Four teachers at a Copenhagen high school have lost their lust for teaching, and really, for life in general. The youngest, Nikolaj (Magnu Millang), is turning 40, and the guys have enough residual good spirt to take him out for a fancy dinner. One glass of wine/tumbler of scotch leads to another, and they get to discussing both their dissatisfactions in life — which they’ve either taken home from work with them, or vice versa – as well as a possible cure.

Turns out the Norwegian psychiatrist Finn Skårderud had a theory that humans were born with a deficiency of alcohol in their blood that could only be corrected by elevating to a blood alcohol content of 0.05. In addition to the obvious loosening of inhibitions that has long been part of alcohol’s marketing materials, this equivalent of being a glass of wine drunk at all times would also make a person more creative. Or so his theory went.

The four decide to test the theory, agreeing to follow strict guidelines to document it for scientific purposes, to be sure their intentions remain pure.

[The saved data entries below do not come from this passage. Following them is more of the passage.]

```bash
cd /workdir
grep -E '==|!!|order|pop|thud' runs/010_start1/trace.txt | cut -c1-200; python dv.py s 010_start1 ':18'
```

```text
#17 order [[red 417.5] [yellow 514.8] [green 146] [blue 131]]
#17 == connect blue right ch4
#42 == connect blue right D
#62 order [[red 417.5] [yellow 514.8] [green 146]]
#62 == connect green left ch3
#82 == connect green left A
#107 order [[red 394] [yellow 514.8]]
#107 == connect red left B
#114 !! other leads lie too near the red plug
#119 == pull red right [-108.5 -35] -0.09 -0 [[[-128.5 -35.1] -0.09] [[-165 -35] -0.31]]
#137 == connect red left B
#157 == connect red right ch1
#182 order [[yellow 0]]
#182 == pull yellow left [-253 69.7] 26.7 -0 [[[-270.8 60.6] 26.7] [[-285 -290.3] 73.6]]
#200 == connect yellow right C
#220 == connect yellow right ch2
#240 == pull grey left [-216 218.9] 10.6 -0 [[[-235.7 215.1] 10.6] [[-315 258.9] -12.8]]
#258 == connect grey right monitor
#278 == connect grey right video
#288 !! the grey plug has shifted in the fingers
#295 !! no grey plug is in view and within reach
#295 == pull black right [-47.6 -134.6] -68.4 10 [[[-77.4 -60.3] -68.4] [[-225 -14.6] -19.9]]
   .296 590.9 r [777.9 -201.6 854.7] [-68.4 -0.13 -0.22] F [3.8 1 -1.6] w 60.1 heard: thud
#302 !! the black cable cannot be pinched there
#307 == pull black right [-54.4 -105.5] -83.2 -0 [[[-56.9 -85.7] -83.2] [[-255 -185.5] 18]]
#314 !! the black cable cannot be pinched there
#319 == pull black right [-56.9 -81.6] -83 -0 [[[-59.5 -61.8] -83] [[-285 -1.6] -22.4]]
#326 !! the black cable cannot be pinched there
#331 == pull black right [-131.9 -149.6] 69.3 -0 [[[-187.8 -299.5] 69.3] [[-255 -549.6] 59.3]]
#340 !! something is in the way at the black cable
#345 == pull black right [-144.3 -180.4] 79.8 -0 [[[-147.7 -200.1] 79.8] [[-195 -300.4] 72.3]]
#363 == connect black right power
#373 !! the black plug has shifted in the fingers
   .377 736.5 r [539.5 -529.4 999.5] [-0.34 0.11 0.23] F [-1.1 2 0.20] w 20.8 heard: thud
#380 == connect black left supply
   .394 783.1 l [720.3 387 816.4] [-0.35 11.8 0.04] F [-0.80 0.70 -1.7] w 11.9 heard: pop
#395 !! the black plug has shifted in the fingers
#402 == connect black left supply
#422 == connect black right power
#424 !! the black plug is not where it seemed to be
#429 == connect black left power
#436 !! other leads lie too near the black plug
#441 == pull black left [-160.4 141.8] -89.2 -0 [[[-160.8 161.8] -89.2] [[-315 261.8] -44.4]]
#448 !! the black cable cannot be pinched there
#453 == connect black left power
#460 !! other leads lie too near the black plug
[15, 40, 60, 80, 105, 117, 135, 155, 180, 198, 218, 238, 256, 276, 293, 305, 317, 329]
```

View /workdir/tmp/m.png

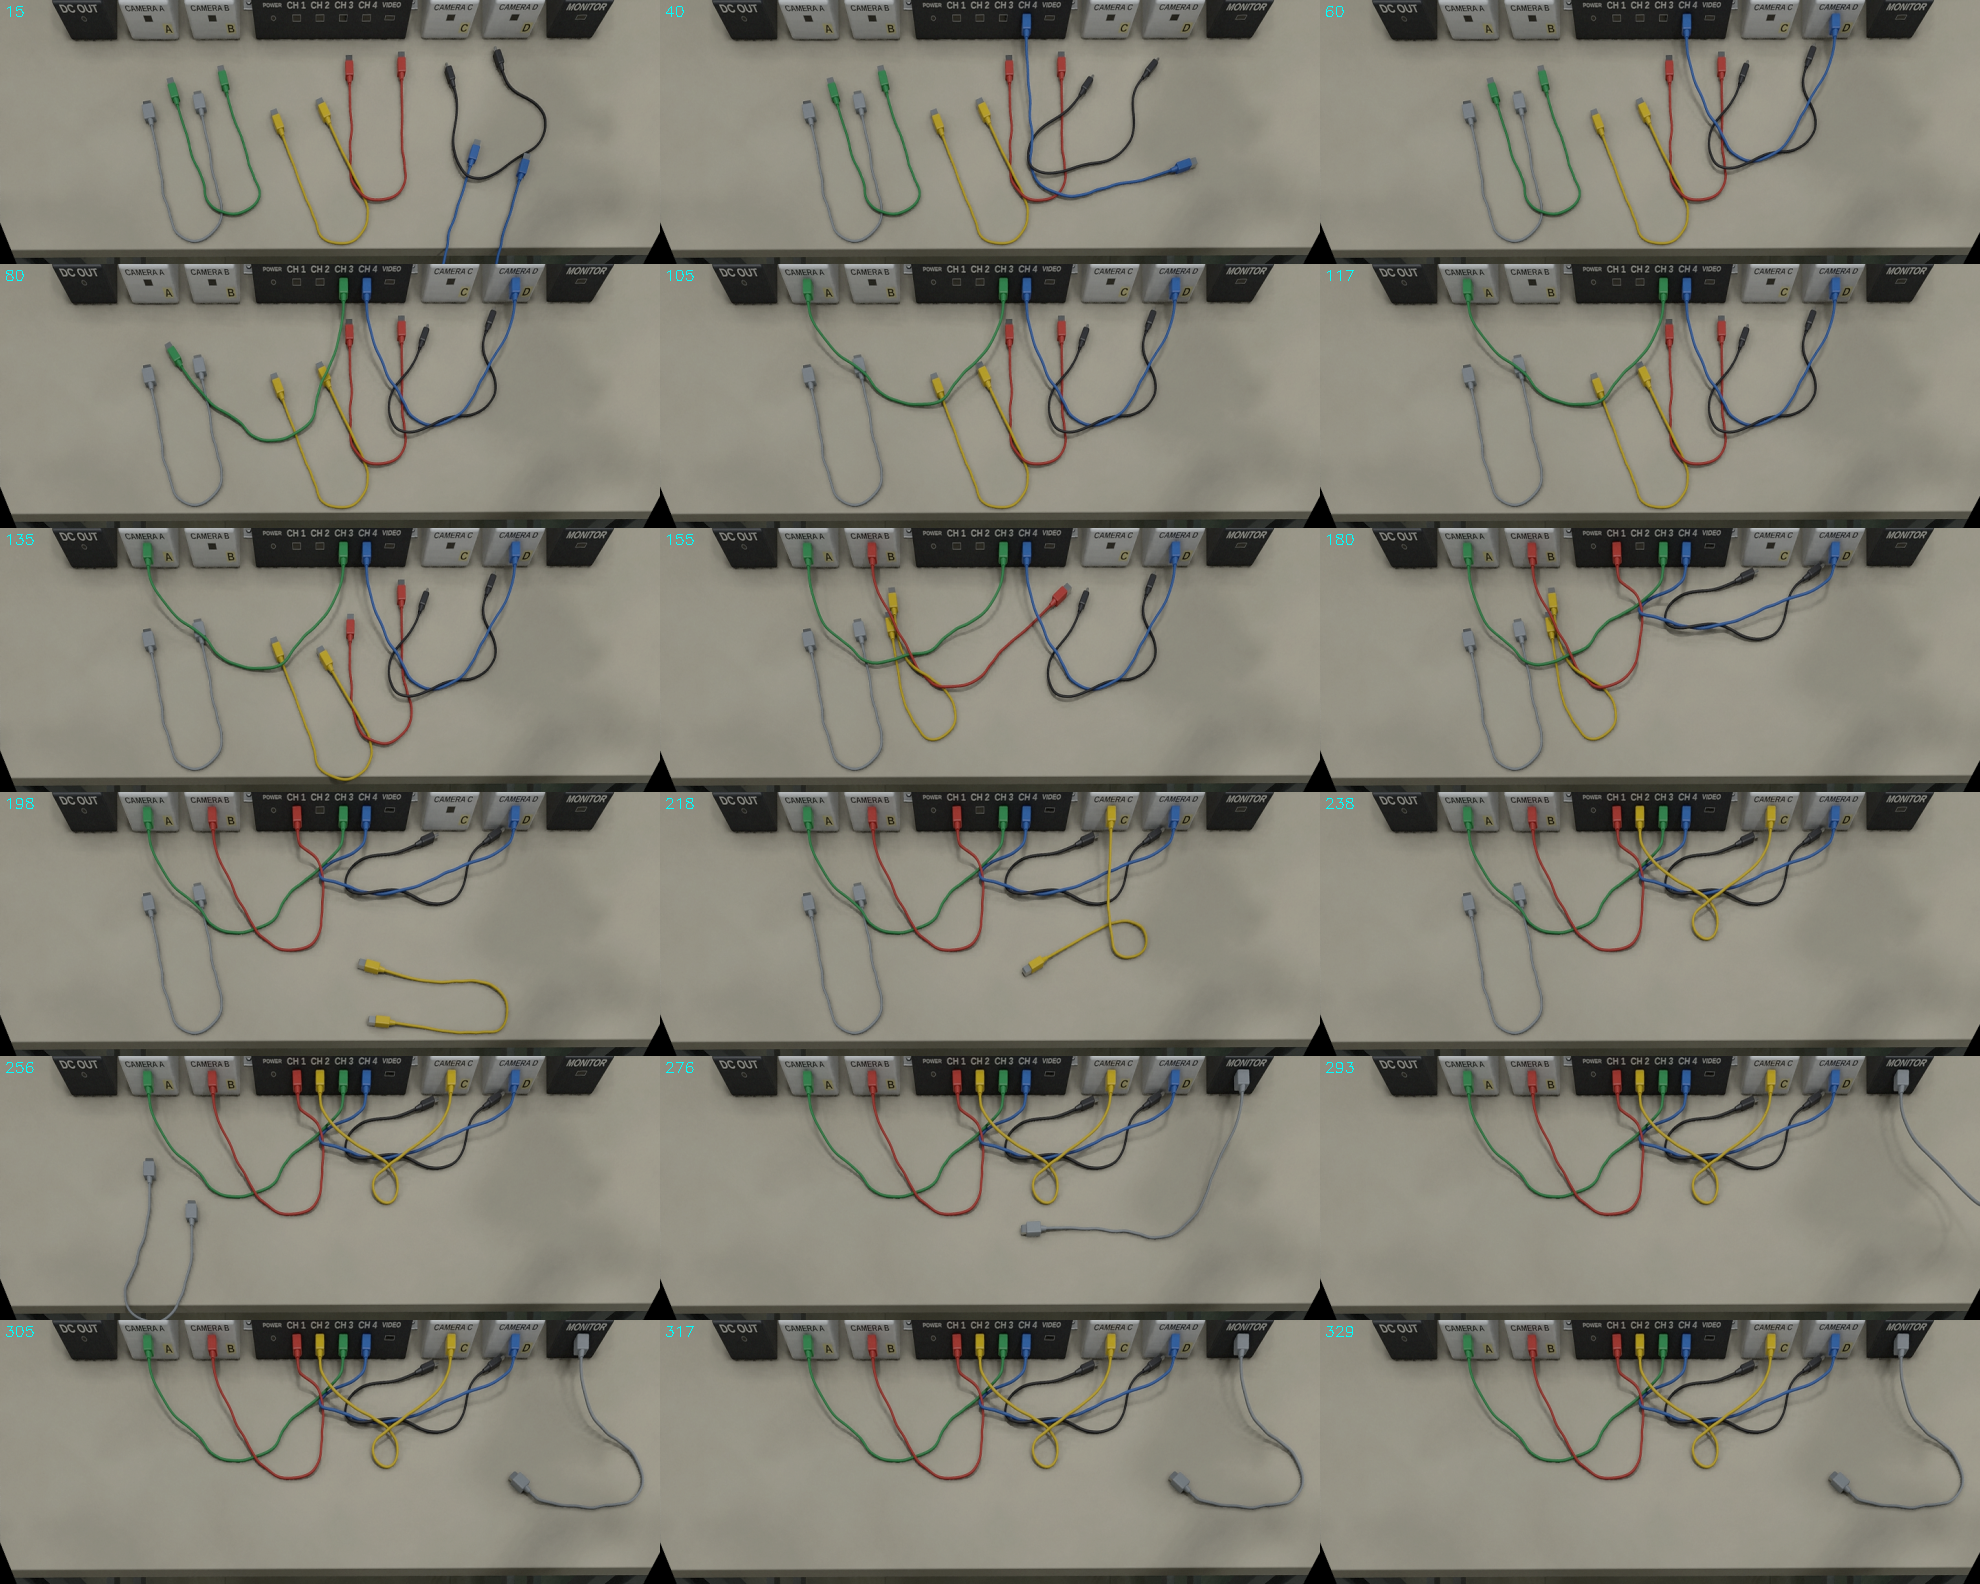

They’ll only drink during the day, and follow Ernest Hemingway’s rule of quitting when the sun goes down. And they won’t get any tipsier than what Skårderud recommends, for fear of a loss of their employment or their otherwise supportive spouses. Nikolaj, Tommy (Thomas Bo Larsen) and Peter (Lars Ranthe) are game, but needing it the most may be Martin (Mads Mikkelsen), who is overcome with melancholy at dinner over the gradual slipping away of everything he cares about, including his distracted wife (Maria Bonnevie). They finish off that night jovially shouting and boxing in the streets, but begin their more stringent methodology a few days later.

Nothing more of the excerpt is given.